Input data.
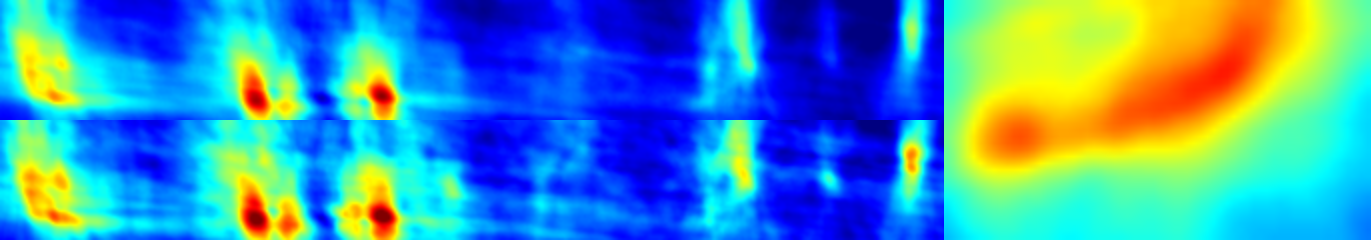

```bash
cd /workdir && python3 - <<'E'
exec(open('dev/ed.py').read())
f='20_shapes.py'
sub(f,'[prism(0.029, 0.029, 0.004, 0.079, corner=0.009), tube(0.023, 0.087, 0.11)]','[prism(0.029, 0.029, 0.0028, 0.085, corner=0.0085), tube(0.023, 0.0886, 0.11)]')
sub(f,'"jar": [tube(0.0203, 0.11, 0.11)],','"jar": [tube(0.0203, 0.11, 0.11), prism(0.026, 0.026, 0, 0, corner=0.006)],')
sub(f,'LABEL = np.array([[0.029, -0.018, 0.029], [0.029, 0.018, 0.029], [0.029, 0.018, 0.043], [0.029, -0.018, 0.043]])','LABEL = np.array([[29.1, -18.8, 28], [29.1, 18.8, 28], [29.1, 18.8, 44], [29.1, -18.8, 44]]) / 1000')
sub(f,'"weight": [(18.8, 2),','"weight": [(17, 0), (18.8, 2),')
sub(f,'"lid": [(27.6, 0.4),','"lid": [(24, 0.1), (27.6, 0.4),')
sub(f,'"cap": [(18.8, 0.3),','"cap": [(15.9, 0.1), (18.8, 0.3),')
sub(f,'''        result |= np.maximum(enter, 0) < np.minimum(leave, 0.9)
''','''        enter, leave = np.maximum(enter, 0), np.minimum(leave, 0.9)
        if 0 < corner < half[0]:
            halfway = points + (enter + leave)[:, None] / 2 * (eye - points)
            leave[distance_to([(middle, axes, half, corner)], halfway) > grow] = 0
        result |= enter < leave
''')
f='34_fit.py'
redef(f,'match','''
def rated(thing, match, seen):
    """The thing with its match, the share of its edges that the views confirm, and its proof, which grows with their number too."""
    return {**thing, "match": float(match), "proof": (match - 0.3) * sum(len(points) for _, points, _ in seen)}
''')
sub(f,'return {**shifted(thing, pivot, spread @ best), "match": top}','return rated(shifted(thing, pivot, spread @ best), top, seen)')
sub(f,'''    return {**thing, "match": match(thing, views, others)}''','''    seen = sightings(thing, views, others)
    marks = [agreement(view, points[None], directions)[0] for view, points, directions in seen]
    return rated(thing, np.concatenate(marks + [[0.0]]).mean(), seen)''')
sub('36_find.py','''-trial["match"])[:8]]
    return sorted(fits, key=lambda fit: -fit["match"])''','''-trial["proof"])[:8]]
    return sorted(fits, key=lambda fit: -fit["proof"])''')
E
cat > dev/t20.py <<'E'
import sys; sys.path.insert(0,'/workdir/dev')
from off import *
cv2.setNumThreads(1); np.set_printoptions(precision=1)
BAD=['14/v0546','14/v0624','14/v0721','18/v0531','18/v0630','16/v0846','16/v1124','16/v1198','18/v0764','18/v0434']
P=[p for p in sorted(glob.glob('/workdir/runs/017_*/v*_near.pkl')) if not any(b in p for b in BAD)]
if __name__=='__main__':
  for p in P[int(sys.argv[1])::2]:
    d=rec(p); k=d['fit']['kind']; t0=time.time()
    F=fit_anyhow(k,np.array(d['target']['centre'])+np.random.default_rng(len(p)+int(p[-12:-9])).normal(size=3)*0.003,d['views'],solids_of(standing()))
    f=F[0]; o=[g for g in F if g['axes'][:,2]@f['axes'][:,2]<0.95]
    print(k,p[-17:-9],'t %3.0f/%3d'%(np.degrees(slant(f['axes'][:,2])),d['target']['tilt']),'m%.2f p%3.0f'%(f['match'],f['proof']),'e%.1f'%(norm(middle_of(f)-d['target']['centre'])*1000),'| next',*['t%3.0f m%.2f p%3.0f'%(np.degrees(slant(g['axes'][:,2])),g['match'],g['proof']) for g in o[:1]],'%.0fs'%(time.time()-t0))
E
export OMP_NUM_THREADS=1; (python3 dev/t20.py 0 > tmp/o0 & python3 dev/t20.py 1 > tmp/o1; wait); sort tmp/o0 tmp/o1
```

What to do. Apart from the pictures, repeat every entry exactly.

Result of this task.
```bash
cd /workdir && python3 - <<'E'
exec(open('dev/ed.py').read())
f='20_shapes.py'
sub(f,'[prism(0.029, 0.029, 0.004, 0.079, corner=0.009), tube(0.023, 0.087, 0.11)]','[prism(0.029, 0.029, 0.0028, 0.085, corner=0.0085), tube(0.023, 0.0886, 0.11)]')
sub(f,'"jar": [tube(0.0203, 0.11, 0.11)],','"jar": [tube(0.0203, 0.11, 0.11), prism(0.026, 0.026, 0, 0, corner=0.006)],')
sub(f,'LABEL = np.array([[0.029, -0.018, 0.029], [0.029, 0.018, 0.029], [0.029, 0.018, 0.043], [0.029, -0.018, 0.043]])','LABEL = np.array([[29.1, -18.8, 28], [29.1, 18.8, 28], [29.1, 18.8, 44], [29.1, -18.8, 44]]) / 1000')
sub(f,'"weight": [(18.8, 2),','"weight": [(17, 0), (18.8, 2),')
sub(f,'"lid": [(27.6, 0.4),','"lid": [(24, 0.1), (27.6, 0.4),')
sub(f,'"cap": [(18.8, 0.3),','"cap": [(15.9, 0.1), (18.8, 0.3),')
sub(f,'''        result |= np.maximum(enter, 0) < np.minimum(leave, 0.9)
''','''        enter, leave = np.maximum(enter, 0), np.minimum(leave, 0.9)
        if 0 < corner < half[0]:
            halfway = points + (enter + leave)[:, None] / 2 * (eye - points)
            leave[distance_to([(middle, axes, half, corner)], halfway) > grow] = 0
        result |= enter < leave
''')
f='34_fit.py'
redef(f,'match','''
def rated(thing, match, seen):
    """The thing with its match, the share of its edges that the views confirm, and its proof, which grows with their number too."""
    return {**thing, "match": float(match), "proof": (match - 0.3) * sum(len(points) for _, points, _ in seen)}
''')
sub(f,'return {**shifted(thing, pivot, spread @ best), "match": top}','return rated(shifted(thing, pivot, spread @ best), top, seen)')
sub(f,'''    return {**thing, "match": match(thing, views, others)}''','''    seen = sightings(thing, views, others)
    marks = [agreement(view, points[None], directions)[0] for view, points, directions in seen]
    return rated(thing, np.concatenate(marks + [[0.0]]).mean(), seen)''')
sub('36_find.py','''-trial["match"])[:8]]
    return sorted(fits, key=lambda fit: -fit["match"])''','''-trial["proof"])[:8]]
    return sorted(fits, key=lambda fit: -fit["proof"])''')
E
cat > dev/t20.py <<'E'
import sys; sys.path.insert(0,'/workdir/dev')
from off import *
cv2.setNumThreads(1); np.set_printoptions(precision=1)
BAD=['14/v0546','14/v0624','14/v0721','18/v0531','18/v0630','16/v0846','16/v1124','16/v1198','18/v0764','18/v0434']
P=[p for p in sorted(glob.glob('/workdir/runs/017_*/v*_near.pkl')) if not any(b in p for b in BAD)]
if __name__=='__main__':
  for p in P[int(sys.argv[1])::2]:
    d=rec(p); k=d['fit']['kind']; t0=time.time()
    F=fit_anyhow(k,np.array(d['target']['centre'])+np.random.default_rng(len(p)+int(p[-12:-9])).normal(size=3)*0.003,d['views'],solids_of(standing()))
    f=F[0]; o=[g for g in F if g['axes'][:,2]@f['axes'][:,2]<0.95]
    print(k,p[-17:-9],'t %3.0f/%3d'%(np.degrees(slant(f['axes'][:,2])),d['target']['tilt']),'m%.2f p%3.0f'%(f['match'],f['proof']),'e%.1f'%(norm(middle_of(f)-d['target']['centre'])*1000),'| next',*['t%3.0f m%.2f p%3.0f'%(np.degrees(slant(g['axes'][:,2])),g['match'],g['proof']) for g in o[:1]],'%.0fs'%(time.time()-t0))
E
export OMP_NUM_THREADS=1; (python3 dev/t20.py 0 > tmp/o0 & python3 dev/t20.py 1 > tmp/o1; wait); sort tmp/o0 tmp/o1
```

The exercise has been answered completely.